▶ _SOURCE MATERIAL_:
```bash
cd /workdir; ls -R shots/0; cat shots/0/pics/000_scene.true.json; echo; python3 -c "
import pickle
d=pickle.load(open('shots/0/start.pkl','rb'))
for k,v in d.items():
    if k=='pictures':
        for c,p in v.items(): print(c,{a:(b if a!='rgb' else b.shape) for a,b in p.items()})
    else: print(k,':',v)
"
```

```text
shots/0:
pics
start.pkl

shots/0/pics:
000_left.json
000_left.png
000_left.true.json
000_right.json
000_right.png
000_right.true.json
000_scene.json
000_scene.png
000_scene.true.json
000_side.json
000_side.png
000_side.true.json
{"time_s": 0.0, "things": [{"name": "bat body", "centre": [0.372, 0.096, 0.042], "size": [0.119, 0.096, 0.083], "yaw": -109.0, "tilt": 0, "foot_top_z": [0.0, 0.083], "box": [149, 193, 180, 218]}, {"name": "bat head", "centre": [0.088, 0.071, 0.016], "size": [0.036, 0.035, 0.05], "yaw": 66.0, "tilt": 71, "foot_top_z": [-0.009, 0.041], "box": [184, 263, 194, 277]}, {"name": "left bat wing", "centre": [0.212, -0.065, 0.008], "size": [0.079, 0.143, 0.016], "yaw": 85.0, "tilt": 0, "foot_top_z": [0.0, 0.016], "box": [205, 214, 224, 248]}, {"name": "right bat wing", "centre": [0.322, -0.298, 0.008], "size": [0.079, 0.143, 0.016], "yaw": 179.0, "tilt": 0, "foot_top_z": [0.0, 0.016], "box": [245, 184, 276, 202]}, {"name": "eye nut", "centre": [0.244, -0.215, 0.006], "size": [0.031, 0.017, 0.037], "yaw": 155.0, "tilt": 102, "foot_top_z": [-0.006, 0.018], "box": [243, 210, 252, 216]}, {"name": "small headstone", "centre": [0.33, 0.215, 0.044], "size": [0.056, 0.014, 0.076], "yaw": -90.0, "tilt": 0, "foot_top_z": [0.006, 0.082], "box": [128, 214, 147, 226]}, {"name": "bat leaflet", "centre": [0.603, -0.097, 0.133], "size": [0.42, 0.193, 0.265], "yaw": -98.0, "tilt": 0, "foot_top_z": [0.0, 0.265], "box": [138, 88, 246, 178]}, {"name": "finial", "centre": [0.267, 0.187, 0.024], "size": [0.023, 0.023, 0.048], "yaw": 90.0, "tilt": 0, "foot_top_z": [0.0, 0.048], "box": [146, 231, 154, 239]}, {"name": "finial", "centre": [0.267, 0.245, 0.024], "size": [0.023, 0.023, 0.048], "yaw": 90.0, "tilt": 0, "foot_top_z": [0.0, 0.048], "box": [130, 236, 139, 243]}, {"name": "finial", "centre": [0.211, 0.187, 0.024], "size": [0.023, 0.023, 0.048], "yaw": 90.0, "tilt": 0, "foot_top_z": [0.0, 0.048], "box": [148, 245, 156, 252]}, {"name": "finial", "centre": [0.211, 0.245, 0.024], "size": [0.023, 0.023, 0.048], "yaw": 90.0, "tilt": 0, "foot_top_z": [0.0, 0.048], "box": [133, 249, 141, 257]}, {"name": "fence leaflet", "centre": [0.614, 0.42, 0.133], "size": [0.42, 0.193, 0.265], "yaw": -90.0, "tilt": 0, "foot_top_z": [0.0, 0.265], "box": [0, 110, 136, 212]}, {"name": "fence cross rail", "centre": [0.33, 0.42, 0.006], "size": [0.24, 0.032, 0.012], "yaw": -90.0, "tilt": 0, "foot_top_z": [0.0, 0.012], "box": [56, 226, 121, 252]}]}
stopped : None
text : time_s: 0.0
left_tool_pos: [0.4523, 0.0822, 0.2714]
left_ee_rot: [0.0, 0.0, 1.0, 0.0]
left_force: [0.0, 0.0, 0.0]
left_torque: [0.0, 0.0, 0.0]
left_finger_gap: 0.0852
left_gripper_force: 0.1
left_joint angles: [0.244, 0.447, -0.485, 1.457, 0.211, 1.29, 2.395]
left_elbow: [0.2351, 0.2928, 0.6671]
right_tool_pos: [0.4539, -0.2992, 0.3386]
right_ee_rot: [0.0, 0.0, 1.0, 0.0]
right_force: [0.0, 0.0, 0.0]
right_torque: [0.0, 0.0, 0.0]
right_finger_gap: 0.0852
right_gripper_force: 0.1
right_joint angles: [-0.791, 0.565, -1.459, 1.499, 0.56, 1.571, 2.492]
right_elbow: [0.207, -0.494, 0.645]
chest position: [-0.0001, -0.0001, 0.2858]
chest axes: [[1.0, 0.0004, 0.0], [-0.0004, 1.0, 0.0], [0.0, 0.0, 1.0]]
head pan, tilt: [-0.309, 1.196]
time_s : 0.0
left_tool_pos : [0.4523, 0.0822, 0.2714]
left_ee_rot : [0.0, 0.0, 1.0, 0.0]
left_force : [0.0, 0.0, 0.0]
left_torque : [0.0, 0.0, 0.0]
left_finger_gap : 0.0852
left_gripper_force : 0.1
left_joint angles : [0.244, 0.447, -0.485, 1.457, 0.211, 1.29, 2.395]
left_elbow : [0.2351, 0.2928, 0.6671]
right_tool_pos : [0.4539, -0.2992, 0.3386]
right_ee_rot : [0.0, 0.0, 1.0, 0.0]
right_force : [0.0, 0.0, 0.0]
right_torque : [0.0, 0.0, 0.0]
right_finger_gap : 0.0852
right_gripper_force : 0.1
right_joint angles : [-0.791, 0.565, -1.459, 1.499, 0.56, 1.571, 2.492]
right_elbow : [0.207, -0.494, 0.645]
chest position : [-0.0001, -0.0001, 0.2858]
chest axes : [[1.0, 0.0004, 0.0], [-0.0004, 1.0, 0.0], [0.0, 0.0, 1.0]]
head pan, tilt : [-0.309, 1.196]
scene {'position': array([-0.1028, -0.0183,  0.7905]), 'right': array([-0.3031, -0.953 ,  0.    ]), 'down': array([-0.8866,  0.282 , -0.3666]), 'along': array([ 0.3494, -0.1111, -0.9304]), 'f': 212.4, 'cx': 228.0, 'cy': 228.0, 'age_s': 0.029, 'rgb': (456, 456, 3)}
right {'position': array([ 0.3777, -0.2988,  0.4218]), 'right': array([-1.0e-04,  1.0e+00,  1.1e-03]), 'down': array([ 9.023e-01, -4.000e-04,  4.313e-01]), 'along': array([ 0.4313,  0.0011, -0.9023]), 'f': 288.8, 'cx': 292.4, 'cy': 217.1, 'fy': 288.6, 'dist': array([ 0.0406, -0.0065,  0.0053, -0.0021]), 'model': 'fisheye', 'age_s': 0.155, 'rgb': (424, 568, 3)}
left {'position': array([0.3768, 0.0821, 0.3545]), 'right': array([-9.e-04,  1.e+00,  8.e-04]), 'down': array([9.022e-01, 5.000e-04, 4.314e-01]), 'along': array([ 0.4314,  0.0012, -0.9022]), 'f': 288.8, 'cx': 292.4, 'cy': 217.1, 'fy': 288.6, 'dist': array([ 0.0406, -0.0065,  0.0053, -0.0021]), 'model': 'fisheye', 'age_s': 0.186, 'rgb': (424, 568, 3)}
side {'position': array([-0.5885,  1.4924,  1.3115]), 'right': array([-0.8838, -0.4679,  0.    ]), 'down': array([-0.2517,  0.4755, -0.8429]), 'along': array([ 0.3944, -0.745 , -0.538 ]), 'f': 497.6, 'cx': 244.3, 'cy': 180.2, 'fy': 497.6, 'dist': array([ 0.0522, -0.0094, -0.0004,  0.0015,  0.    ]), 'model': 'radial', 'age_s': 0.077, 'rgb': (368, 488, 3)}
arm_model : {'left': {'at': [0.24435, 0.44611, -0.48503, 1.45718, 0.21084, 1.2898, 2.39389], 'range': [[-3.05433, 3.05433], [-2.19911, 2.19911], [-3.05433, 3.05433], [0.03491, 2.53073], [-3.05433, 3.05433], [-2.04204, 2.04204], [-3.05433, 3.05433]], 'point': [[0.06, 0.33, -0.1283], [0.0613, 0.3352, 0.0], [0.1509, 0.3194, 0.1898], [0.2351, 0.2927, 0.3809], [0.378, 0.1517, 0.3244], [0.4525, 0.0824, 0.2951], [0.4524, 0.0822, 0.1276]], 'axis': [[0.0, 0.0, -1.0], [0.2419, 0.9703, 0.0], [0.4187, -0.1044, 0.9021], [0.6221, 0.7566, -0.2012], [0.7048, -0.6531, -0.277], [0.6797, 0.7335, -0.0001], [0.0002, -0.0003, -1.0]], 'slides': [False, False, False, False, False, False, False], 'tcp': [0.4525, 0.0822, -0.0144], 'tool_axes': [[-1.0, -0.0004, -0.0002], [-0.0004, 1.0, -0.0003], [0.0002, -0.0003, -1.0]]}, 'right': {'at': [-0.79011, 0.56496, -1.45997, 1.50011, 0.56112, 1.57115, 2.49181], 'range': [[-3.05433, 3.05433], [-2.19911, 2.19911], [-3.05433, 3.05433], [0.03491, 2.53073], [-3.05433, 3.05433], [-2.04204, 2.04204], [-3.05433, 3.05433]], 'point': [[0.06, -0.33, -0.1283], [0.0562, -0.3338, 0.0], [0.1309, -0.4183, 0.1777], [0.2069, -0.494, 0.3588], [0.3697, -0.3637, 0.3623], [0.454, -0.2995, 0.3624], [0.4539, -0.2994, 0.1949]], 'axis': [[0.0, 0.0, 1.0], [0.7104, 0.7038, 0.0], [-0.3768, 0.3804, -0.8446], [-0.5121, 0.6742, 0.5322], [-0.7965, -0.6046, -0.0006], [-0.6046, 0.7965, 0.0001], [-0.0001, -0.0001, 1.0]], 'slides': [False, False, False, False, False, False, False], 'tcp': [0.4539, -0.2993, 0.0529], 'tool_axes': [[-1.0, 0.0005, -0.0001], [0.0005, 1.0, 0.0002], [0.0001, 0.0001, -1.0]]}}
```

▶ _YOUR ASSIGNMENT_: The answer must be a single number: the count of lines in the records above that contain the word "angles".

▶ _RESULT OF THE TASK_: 4